Project Participating Authors

  • Hyogo Takahiro Ueda

    Takahiro Ueda

    Born in 1979 in Hyōgo prefecture, graduated from the School of Low of Waseda University. Winner of the 45th Shincho New-comer Award with Sun (Taiyō) in 2013. My Lover (Watashi no Koibito) won the 28th Mishima Yukio Prize in 2015. Elected as one of the Best Young Japanese Novelists by Magazine GRANTA in 2016. Tower and Gravity (Tō to Jyūryoku) won the Geijutsu Sensho Shinjin Award in 2018. Other work: Friends from Foreign Land (Ikyō no Yūjin) (All published by Shinchosha). His latest work Nimrod published by Kodansha won the 160th Akutagawa Ryunosuke Prize in January 2019.

    You Lot

    A quiet beach resort area on Awaji Island, whiling away some time between jobs. An evening encounter with the mother and daughter from next door. The young girl acts out a Kabuki ghost story with her little doll, and the mom offers “simple explanations.” Wooo…

  • Fukushima Ao Omae

    Ao Omae

    Ao Omae was born 1992 in Hyogo Prefecture. Hailed in Japan as a rising star of gender-conscious literature since the 2020 publication of Nuigurumi to shaberu hito wa yasashii (People who talk to stuffed animals are nice), he debuted in 2016 with a short story that was eventually included in the 2018 collection Kaitengusa (Tumbleweed).

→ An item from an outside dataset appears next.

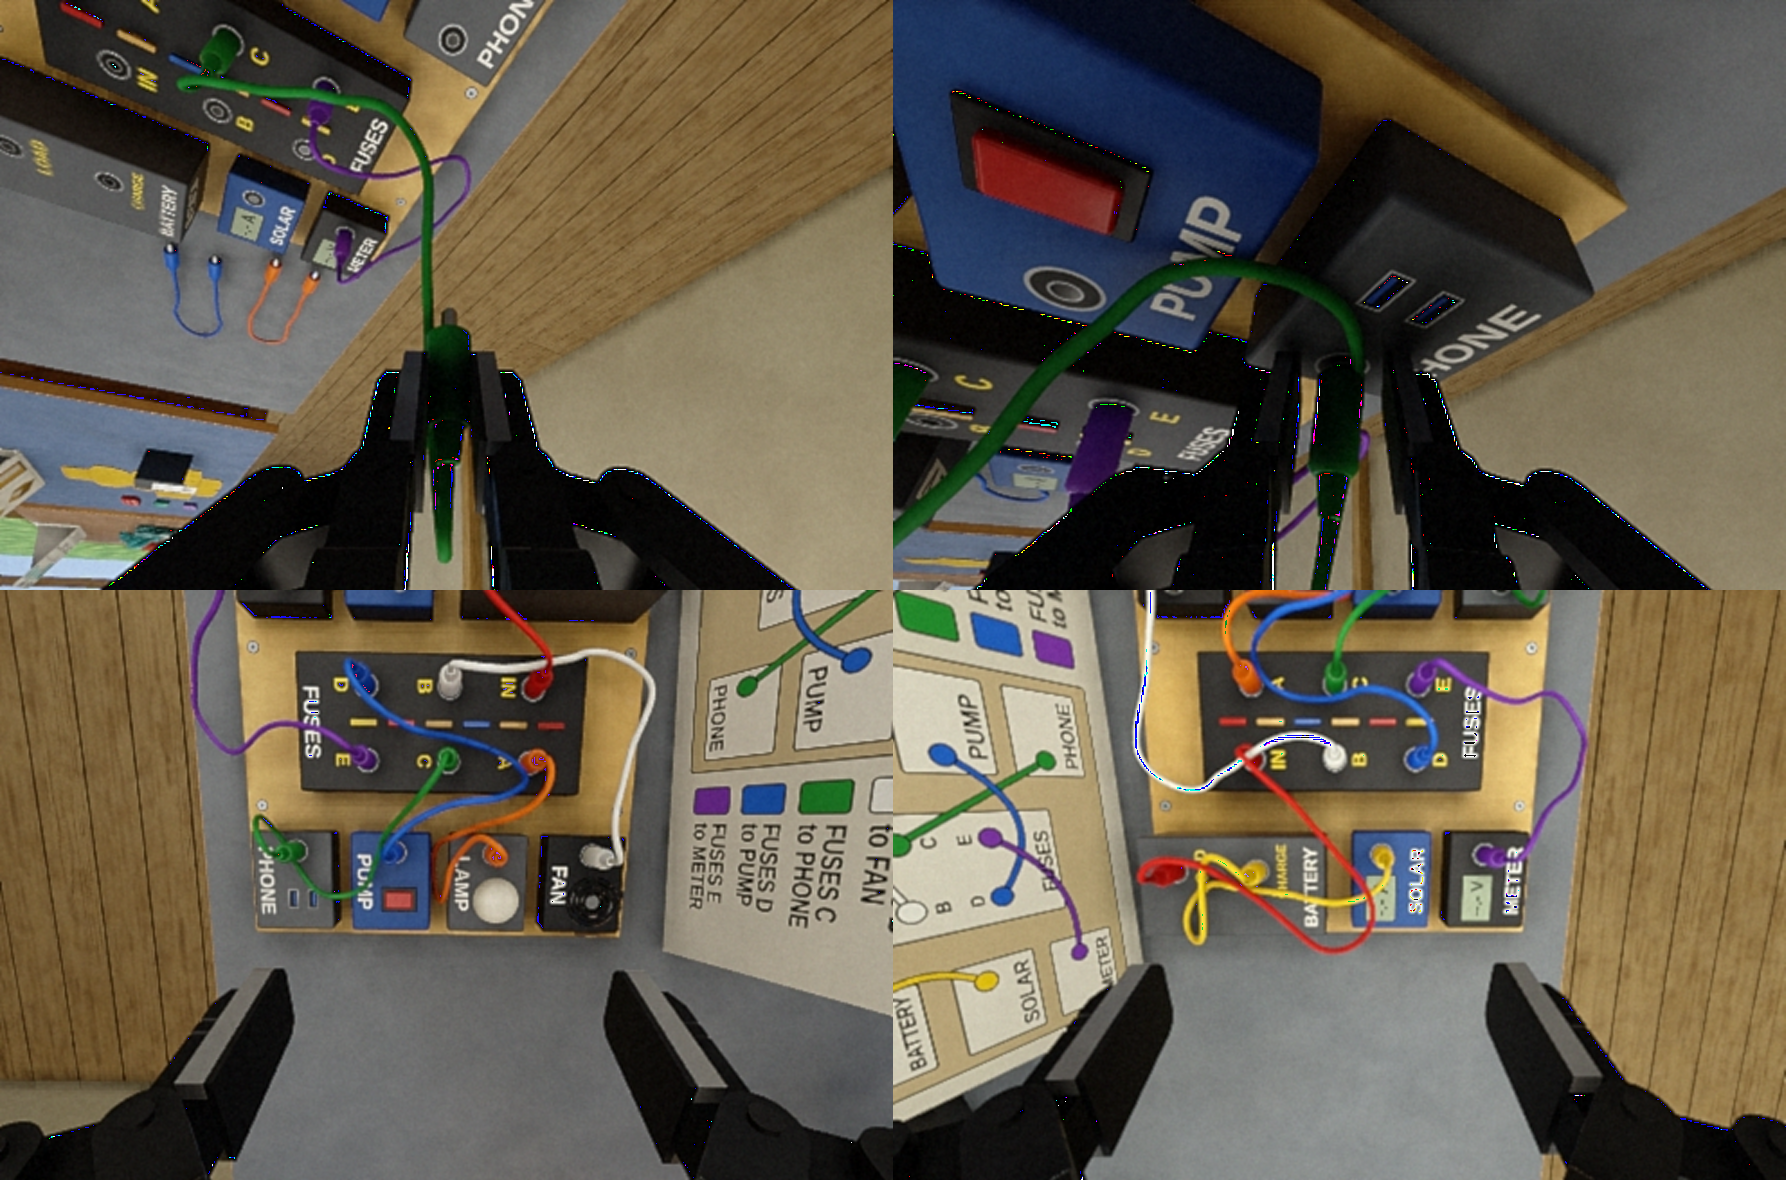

In 2019, he released a collection of flash fiction called Watashi to wani to imōto no heya (A room for a crocodile, my sister, and me), and his 2017 digital-only collection is Nokemonodomono.

    The Old-Woman Skin

    I always hated being called pretty. In the process of moving from her hometown of Mishima, Fukushima Prefecture, to Tokyo, Kyoko stops at Tsuchiyu Onsen where she is given an "old-woman's skin." When she puts on the skin and transforms into an elderly woman to probe the feelings of the guy she likes...

  • Hokkaido Yuta Takano

    Yuta Takano

    Born & currently living in Hokkaido. Novelist & the winner of the 16th "Bocchan Literary Award" in 2020 for "Hagama."

    A Sunlit Table

    Since Chiyuki failed to eat the last breakfast her mother made for her, she has had trouble eating anything. She has managed to get by, helped by the food she eats as a bear in her dreams, but as the first anniversary of her mother's death approaches, her eating disorder worsens. Then she happens to cross paths with a classmate...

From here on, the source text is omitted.